寡を闘めしむ如くして衆を闘めしむは、刑に名づけて是せしめばなり。

其五1-2

闘衆如闘寡、刑名是也。

dòu zhòng rú dòu guǎ、xíng míng shì yĕ。

解読文

①少人数部隊を集合させるように多人数部隊を集合させるのは、お手本に名前を付けて兵士達に正確な判断をさせるからである。

②名前を付けたお手本に従わせて少人数部隊を集合させれば、多人数部隊を集合させるに至るのである。

③群臣が訓練して整え治めた少人数部隊に口頭で指示すれば、兵士達は正確な判断をして集合するのであり、軍隊の勢いで優劣を争うのである。

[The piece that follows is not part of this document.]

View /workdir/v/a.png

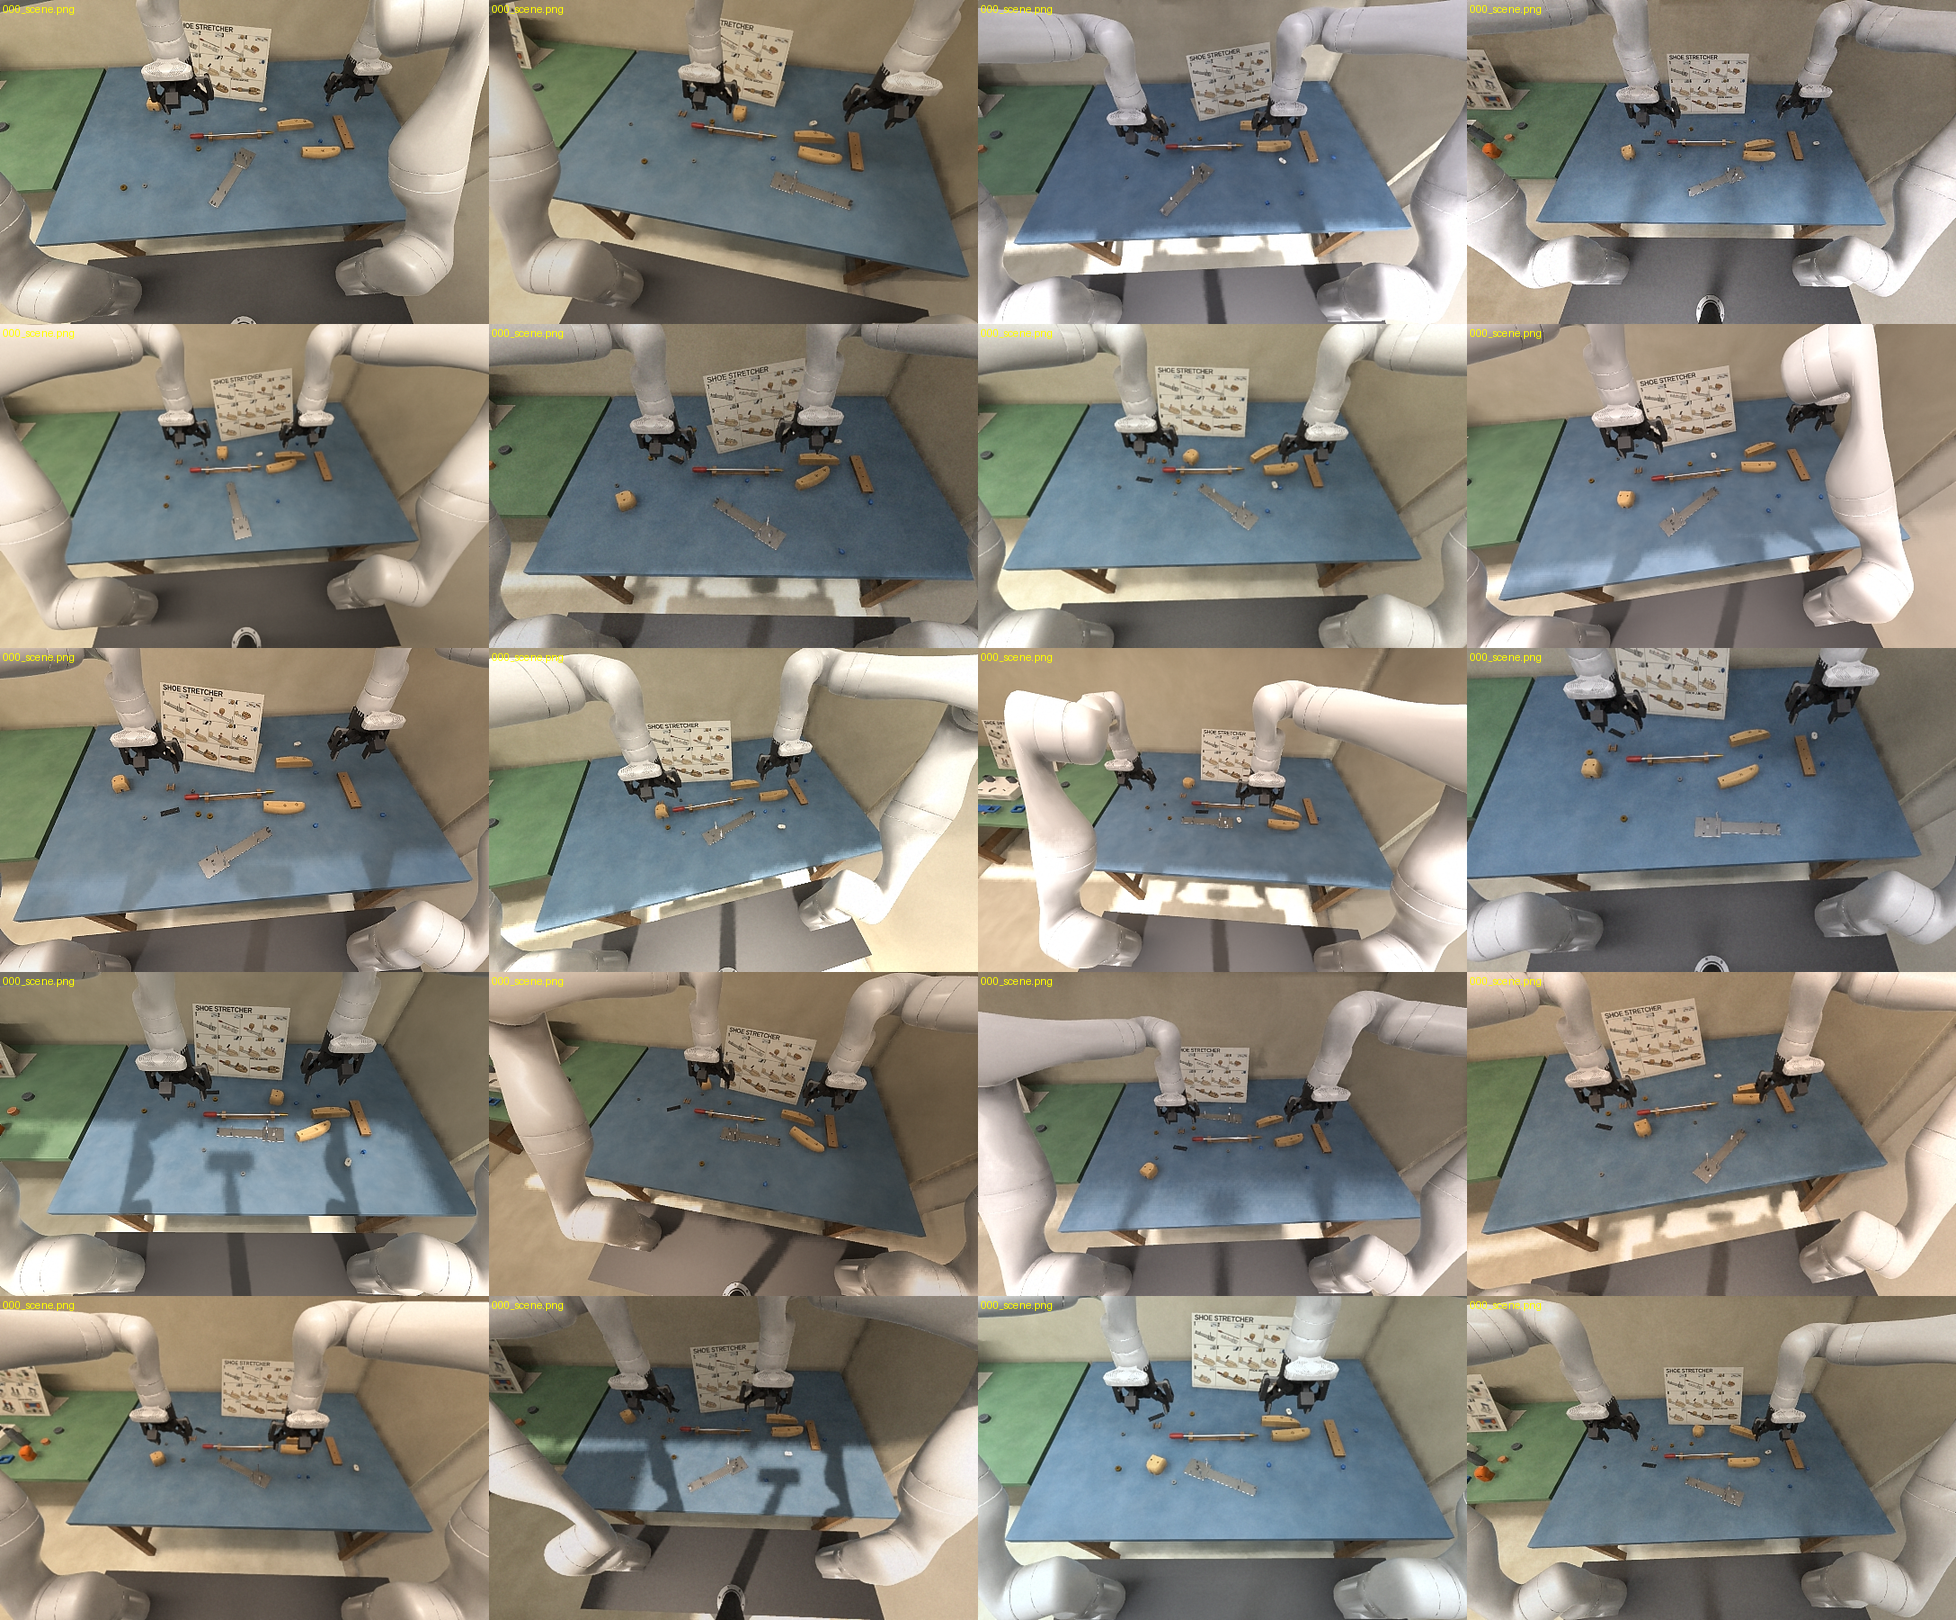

④多人数部隊の勢いで優劣を争うに至れば、敵軍とせめぎ合う事態がわずかになるのである。従って、全てのお手本は名前を付けるのである。
書き下し文
①寡(か)を闘(あつ)めしむ如くして衆を闘(あつ)めしむは、刑に名づけて是(ぜ)せしめばなり。

②名づける刑の如くせしめて寡(か)を闘(あつ)めしめば、衆を闘(あつ)めしむに是(ゆ)くなり。

③刑(おさ)める寡(か)に名づけば、是(ぜ)して闘(あつ)まりて衆に如(ゆ)き、闘(たたか)わすなり。

④衆を闘(たたか)わすに如(ゆ)けば、闘(たたか)うこと寡(すく)なくするなり。是(いか)なる刑も名づけるなり。
<語句の注>
・1つ目の「闘」は①②集合する、③④優劣を比べる、の意味。
・「衆」は①②③④多くの人々、の意味。
・「如」は①~のようにする、②従う、③④至る、の意味。
・2つ目の「闘」は①②③集合する、④争う、の意味。
・「寡」は①②③少し、④わずかにする、の意味。
・「刑」は①②手本、③整え治める、④手本、の意味。
・「名」は①②名前をつける、③言葉で表現する、④名前をつける、の意味。
・「是」は①正確な判断、②至る、③正確な判断、④全ての、従って、の意味。
・「也」は①因果関係を表す助詞、②③④断定の語気、の意味。
<解読の注>
・孫子(講談社)の原文は「闘衆如闘寡、形名是也。」と「刑」を「形」とするが、中國哲學書電子化計劃「銀雀山漢墓竹簡(孫子)」の原文に従った。
・この句には四通りの書き下し文と解読文がある。①②③④と付番して、それぞれについて解説する。

<①について>
・「衆」の“多くの人々”は、其五1-1①「衆」等同様に「多人数部隊」と解読。②③④も同様に解読。

・「寡」の“少し”は、其五1-1①「寡」等同様に「少人数部隊」と解読。②③も同様に解読。

<②について>
・特に無し。

<③について>
・「刑める寡」の直訳は“整え治めた少人数部隊”となる。これは、其五1-1③「多人数部隊を整える群臣は、訓練する少人数部隊を見分けるのであり、戦略、戦術を実行する正しい方法の通りに実行させる」で群臣が整え治めた少人数部隊と同意と考察。結果、「群臣が訓練して整え治めた少人数部隊」と補って解読。

・「名」の“言葉で表現する”は、口頭で「少人数部隊」に指示を出すことと考察。結果、「口頭で指示する」と解読。なお、「名前を付けたお手本」があるからこそ口頭の指示で伝わるのだと解釈できる。

・1つ目の「闘」の“優劣を比べる”は、「戦」の“優劣を争う”と同意であるため其三6-1⑧「戦」の「軍隊の勢いで優劣を争う」の意味を積み上げていると考察し、「(軍隊の)勢いで優劣を争う」と解読。④も同様に解読。

<④について>
・2つ目の「闘」の“争う”は、「戦」の“せめぎ合う”と同意と考察し、「せめぎ合う」と言い換えた。

・「是」は 、話の流れを重視すれば“従って”の意味を採用して締めくくるのが適当と思われる。しかし、名前を付けていないお手本があれば、「多人数部隊の勢いで優劣を争うに至れば、敵軍とせめぎ合う事態がわずかになる」は実現し難いと思われるため、“全ての”の意味もあると考察。結果、「是」は“全ての”と“従って”の掛け言葉と解釈して解読した。